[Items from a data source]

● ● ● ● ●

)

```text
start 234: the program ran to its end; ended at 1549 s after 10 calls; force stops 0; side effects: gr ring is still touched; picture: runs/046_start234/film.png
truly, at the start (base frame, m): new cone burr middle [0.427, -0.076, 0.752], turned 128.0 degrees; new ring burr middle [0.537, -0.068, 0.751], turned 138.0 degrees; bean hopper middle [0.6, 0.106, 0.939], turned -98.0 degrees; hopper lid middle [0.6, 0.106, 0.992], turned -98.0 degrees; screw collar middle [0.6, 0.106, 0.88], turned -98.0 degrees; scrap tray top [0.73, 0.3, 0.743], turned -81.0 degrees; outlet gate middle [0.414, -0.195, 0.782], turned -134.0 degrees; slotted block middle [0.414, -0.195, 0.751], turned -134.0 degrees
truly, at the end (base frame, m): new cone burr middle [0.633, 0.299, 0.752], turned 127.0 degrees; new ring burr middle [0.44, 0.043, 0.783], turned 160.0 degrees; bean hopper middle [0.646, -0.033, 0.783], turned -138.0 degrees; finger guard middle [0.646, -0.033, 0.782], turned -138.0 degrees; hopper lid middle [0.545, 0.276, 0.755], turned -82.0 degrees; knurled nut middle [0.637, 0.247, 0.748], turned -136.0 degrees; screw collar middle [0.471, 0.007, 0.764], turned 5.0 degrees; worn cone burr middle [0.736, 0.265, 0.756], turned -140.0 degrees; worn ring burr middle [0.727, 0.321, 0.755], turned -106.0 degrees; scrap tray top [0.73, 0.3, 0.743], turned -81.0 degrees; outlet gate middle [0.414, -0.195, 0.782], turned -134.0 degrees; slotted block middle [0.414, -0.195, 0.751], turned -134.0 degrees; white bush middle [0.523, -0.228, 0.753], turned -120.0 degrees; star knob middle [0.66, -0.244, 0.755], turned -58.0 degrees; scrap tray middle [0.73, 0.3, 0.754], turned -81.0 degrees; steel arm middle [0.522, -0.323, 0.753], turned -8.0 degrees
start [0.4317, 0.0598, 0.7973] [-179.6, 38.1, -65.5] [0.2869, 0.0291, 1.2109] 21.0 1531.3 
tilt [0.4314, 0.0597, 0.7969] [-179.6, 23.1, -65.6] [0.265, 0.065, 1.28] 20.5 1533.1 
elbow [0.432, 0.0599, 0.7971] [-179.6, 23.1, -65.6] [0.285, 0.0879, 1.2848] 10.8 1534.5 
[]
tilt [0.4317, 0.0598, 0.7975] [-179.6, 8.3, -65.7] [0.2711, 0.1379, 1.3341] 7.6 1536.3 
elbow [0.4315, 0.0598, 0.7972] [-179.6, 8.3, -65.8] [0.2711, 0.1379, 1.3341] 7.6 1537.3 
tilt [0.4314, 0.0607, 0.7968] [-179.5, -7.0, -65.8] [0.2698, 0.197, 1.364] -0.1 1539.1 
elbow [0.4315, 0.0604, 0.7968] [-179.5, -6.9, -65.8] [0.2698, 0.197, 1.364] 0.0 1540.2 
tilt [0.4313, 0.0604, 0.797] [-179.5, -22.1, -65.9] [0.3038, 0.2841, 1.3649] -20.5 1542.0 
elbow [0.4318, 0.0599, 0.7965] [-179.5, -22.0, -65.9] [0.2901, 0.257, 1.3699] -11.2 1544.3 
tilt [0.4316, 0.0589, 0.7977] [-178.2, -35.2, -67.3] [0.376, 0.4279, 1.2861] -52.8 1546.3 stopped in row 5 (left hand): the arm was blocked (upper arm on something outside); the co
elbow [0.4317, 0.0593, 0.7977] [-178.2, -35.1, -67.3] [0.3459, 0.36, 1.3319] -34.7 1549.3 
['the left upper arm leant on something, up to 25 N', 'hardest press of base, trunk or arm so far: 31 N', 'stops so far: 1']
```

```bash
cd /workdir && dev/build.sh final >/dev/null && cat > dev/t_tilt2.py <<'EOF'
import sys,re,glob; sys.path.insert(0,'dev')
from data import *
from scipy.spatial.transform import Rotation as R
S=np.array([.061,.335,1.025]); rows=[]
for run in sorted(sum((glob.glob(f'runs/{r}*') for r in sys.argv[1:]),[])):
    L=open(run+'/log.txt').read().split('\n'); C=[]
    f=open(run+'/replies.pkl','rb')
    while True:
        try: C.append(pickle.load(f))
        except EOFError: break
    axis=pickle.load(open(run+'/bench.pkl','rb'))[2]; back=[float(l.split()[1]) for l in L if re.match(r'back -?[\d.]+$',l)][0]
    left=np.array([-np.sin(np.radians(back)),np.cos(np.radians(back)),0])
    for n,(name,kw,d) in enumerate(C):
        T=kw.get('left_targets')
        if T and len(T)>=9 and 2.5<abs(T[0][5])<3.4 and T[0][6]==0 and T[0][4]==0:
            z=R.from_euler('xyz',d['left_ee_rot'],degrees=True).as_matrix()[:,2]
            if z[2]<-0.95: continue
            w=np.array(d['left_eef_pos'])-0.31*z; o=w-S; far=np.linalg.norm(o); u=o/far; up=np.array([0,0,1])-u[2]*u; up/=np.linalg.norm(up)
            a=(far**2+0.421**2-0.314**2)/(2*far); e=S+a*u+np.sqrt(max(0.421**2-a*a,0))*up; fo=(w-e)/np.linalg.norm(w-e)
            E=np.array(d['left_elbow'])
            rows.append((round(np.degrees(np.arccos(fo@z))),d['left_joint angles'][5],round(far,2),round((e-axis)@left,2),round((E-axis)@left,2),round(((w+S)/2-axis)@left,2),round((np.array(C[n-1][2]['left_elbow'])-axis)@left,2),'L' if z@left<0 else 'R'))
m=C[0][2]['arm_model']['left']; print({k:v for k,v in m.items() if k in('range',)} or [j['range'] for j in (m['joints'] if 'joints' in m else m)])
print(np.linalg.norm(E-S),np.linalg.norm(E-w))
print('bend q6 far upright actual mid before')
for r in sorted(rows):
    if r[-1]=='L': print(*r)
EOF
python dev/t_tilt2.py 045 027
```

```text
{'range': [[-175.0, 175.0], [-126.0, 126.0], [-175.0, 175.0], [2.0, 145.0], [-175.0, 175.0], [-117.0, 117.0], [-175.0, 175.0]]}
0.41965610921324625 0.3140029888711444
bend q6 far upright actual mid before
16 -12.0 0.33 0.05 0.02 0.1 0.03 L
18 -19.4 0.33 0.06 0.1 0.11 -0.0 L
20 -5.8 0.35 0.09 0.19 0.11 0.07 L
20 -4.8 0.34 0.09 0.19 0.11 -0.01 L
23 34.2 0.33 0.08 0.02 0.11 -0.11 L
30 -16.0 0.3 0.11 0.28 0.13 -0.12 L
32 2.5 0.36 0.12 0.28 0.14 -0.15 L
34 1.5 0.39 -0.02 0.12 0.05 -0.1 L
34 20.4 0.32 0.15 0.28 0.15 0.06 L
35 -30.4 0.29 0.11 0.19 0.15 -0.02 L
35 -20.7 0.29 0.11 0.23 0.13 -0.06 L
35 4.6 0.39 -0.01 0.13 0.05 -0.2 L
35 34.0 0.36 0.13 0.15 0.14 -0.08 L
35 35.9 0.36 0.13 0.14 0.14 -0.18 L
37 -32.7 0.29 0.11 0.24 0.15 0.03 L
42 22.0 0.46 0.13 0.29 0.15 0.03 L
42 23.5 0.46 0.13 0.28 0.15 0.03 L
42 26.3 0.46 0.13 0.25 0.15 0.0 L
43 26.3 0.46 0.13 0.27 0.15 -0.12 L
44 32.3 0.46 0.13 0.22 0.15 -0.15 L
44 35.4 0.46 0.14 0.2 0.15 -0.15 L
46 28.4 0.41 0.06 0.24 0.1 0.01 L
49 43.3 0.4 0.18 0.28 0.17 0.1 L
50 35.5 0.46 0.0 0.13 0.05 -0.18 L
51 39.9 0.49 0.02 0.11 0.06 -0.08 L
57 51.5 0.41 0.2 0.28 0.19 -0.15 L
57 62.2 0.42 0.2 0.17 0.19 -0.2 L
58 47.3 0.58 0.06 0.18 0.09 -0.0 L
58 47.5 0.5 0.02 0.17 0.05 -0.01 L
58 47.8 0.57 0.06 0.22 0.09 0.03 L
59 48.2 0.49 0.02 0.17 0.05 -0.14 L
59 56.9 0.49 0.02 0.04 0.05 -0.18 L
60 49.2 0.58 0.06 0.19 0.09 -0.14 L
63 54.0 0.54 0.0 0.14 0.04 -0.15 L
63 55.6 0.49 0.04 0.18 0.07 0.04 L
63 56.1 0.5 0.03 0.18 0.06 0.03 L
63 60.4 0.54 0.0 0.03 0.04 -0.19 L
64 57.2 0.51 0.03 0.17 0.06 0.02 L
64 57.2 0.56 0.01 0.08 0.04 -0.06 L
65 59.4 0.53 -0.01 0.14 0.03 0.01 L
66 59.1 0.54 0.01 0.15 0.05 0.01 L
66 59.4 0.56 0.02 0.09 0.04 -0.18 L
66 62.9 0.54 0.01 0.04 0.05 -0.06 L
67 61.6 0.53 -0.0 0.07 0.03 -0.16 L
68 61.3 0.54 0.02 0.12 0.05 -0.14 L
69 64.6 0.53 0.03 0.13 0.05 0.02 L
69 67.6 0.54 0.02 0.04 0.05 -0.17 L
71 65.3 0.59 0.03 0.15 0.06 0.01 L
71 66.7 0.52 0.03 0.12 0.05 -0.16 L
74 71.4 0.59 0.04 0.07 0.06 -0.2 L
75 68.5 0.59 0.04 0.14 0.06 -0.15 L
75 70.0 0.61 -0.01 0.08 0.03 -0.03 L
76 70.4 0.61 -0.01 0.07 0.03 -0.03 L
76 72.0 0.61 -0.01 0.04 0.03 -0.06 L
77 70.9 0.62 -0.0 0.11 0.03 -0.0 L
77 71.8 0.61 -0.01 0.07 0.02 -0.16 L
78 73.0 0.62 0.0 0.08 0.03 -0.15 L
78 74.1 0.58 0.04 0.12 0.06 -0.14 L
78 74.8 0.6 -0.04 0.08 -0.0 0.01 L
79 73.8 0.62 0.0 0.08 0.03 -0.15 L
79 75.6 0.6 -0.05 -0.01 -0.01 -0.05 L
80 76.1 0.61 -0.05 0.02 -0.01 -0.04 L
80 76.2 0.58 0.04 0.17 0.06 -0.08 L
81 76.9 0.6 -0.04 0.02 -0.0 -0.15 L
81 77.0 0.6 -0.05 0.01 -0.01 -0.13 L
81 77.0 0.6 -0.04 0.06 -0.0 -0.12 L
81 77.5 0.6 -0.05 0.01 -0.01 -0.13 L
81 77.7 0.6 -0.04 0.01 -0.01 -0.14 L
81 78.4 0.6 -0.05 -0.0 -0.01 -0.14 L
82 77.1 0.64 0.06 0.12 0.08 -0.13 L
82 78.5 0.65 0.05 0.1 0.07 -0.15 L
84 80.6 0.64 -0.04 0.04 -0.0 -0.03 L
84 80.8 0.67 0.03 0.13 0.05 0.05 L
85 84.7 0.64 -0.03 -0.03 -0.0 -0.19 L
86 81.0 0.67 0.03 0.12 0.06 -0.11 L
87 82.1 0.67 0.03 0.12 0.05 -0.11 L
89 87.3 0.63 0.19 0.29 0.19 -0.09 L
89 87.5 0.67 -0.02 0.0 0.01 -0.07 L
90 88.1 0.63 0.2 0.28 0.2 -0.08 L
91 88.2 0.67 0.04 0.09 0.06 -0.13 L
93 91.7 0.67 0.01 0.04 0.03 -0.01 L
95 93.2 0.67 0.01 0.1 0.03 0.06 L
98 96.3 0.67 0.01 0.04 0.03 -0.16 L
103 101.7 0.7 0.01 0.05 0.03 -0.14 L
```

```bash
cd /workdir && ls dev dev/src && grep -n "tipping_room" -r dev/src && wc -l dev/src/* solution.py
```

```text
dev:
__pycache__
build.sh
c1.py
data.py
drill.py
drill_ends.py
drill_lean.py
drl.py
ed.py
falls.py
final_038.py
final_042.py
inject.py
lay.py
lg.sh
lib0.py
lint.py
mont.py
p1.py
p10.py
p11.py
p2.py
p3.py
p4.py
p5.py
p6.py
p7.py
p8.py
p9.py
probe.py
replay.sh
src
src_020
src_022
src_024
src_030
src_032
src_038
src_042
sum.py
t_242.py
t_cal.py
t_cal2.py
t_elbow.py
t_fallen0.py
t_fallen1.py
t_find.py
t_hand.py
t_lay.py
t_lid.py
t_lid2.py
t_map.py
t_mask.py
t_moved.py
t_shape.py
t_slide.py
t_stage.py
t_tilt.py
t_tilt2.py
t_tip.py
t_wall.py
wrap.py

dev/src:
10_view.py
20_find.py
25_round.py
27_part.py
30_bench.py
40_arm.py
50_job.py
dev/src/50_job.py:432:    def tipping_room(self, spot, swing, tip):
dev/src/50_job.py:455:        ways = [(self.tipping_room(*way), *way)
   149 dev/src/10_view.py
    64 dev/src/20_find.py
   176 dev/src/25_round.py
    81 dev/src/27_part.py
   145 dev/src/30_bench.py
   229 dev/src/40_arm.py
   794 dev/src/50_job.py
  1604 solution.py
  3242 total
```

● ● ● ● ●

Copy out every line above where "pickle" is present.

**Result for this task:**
        try: C.append(pickle.load(f))
    axis=pickle.load(open(run+'/bench.pkl','rb'))[2]; back=[float(l.split()[1]) for l in L if re.match(r'back -?[\d.]+$',l)][0]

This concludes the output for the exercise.